This directory is the operational contract for AI agents working on WebLogcat. Each agent that reads it is also expected to improve it — when you discover a non-obvious gotcha, a missing convention, or a class of bug other agents have hit, fold the learning back in. The directory only stays useful if it grows with the codebase.

That said: an unmaintained bots/ directory rots faster than user docs because every agent that reads it is also a potential editor. The rules below are guard-rails against the room collapsing.

When to update

Update bots/ when any of the following is true:

  • You hit a non-obvious gotcha (a selector that needed special handling; a hook that fires twice in dev; a build flag whose default differs between local and CI). Future agents will hit it too. Fold it into the relevant file.
  • You discover a convention the existing docs don't mention — e.g. "Settings modals always use this hook" — and you have at least three concrete examples in src/ to back it up.
  • You add a new piece of agent-runnable infrastructure (a new npm script, a new contract file, a deploy step that requires manual setup). Document it next to the existing equivalents.
  • You find a stale or wrong claim and replace it with the corrected version (preferring edit over append + contradict).

Do not update bots/ when:

  • You're tempted to record a one-off observation or a personal preference.
  • The "rule" you'd be writing only applied to the specific PR you just shipped (e.g. "in PR #42 we did X" is not a contract).
  • It's user-facing — that belongs in features/.
  • It's contributor-facing prose for humans — that belongs in devs/.

When to remove or trim

bots/ decays if it only ever grows. A shorter, accurate directory is worth more than a long, decaying one — be willing to delete, not just rewrite. Remove or trim content when any of the following is true:

  • The claim is wrong. A directive contradicts the code as it ships today. Read the code; either fix it to match the doc, or delete the doc. Don't leave both versions in place hoping a reviewer notices.
  • The advice is obsolete. A "watch out for X" warning whose underlying cause has been fixed (a dependency upgrade, a refactor, a deprecated API removed). Future agents will read it and waste effort handling a problem they don't have.
  • The "rule" was always a one-off. A line that documents a specific PR's choice rather than a general invariant. ("In PR #42 we used Y" — delete.) The git history is the right place for those.
  • It's duplicated. The same directive appears in two files. Keep one canonical copy; replace the other with a one-line pointer (see [X](./x)) or delete entirely if the pointer adds nothing.
  • The matching code was removed. A widget contract section references a deleted helper or a CSS class no widget carries any more. The doc must follow.
  • The page exceeded its budget for a non-load-bearing reason. Tangents, rationale paragraphs, "by the way" notes that aren't contracts — fair game for cutting.

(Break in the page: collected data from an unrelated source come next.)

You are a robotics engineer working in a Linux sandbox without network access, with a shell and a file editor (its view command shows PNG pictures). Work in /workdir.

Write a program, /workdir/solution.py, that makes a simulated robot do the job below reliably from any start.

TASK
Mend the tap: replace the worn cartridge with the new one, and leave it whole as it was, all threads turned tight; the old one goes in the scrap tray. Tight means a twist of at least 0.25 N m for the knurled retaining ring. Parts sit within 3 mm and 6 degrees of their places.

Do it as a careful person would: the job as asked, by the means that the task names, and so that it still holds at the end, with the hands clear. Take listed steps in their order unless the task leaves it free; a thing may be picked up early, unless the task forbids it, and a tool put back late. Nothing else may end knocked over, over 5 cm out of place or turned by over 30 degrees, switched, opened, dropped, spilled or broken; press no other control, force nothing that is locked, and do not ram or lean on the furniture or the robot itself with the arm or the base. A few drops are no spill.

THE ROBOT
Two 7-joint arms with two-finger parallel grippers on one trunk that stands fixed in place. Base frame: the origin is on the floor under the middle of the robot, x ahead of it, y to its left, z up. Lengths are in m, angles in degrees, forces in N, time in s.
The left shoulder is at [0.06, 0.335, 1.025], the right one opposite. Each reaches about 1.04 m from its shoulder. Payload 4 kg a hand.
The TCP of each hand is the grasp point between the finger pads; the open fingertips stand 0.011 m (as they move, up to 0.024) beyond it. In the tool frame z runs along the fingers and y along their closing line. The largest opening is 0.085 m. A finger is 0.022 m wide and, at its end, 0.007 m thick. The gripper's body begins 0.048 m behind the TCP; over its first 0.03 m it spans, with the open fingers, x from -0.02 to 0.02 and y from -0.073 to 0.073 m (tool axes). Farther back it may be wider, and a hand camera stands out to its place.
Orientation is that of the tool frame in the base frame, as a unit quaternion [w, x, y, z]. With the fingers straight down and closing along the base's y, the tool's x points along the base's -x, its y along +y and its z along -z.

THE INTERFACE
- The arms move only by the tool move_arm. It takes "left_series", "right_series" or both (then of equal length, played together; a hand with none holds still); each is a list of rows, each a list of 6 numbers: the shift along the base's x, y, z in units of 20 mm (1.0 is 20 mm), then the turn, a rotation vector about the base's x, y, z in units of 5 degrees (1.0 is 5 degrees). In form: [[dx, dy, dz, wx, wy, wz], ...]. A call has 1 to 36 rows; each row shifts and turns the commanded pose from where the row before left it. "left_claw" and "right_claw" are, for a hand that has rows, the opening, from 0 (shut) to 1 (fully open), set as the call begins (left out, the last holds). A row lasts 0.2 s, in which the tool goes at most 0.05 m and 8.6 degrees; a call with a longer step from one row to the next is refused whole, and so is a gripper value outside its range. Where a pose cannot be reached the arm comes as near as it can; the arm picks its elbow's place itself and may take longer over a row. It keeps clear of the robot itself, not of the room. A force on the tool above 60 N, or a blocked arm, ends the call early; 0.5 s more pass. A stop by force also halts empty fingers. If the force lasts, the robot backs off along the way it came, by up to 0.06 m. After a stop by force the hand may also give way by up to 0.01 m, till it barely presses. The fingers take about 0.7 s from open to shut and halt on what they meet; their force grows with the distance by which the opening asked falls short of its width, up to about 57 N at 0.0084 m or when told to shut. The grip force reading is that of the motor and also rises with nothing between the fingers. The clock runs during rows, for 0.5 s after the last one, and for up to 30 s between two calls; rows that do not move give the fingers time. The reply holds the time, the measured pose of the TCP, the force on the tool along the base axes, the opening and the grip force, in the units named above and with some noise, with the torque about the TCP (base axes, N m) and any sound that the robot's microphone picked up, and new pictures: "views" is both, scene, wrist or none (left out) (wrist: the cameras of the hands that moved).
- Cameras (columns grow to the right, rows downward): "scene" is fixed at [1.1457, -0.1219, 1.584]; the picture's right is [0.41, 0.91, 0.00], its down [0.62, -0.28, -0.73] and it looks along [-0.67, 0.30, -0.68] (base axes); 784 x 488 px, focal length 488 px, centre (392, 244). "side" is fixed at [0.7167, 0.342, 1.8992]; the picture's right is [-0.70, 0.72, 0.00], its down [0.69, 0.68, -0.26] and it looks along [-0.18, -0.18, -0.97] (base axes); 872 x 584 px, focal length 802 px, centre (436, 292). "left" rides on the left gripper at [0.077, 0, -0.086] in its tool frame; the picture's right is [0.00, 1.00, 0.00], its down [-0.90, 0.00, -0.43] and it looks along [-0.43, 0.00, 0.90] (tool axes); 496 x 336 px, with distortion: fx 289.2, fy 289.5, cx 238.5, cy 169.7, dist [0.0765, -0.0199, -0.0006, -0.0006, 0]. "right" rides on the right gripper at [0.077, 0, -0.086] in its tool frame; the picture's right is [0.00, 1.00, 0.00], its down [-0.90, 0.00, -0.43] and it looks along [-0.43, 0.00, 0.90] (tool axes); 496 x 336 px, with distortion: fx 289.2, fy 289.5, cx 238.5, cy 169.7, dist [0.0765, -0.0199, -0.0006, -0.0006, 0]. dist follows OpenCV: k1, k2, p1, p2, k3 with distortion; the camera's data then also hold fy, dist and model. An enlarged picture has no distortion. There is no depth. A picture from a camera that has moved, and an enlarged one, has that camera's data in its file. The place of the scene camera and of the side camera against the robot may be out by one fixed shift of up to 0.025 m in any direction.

Keep imperative directives; cut explanatory prose if it isn't earning its lines.
  • A previous agent made it worse. See the recovery section below.

How to remove safely:

  1. Check the protected directives list first. If what you're about to remove is on it, stop — restore from git history instead and flag in the PR. If what you're removing is itself a protected-directive entry, it must not leave; only the content describing that entry can be edited for clarity.
  2. Grep for inbound links. A directive may be referenced by CLAUDE.md, devs/docs-conventions.md, or a sibling page in bots/. Update or remove those references in the same diff so the docs site doesn't ship dead links.
    bash
    git grep -n 'old-thing'
  3. Prefer edit over delete-and-rewrite. If a directive needs sharpening, edit it in place — don't add a contradicting one below and leave the original. git log -p docs/bots/<file>.md should read as a coherent series of refinements, not a stack of half-corrected positions.
  4. Summarise the cut in the PR description. One line, e.g. Removed obsolete WebUSB-on-localhost note — fixed in @yume-chan/adb 2.6. Reviewers can't catch silent regressions in agent contracts otherwise.
  5. If you're unsure, ask. Removal is harder to undo than addition — when in doubt, surface the call to the user rather than guessing.

Where to write

Append to an existing file before creating a new one. Each file in bots/ covers a stable concern (the widget contract; doc-sync; test-sync; the screenshot pipeline; this page). Almost every learning fits inside one of those. New files multiply the surface a future agent has to scan before it can act — keep the directory small.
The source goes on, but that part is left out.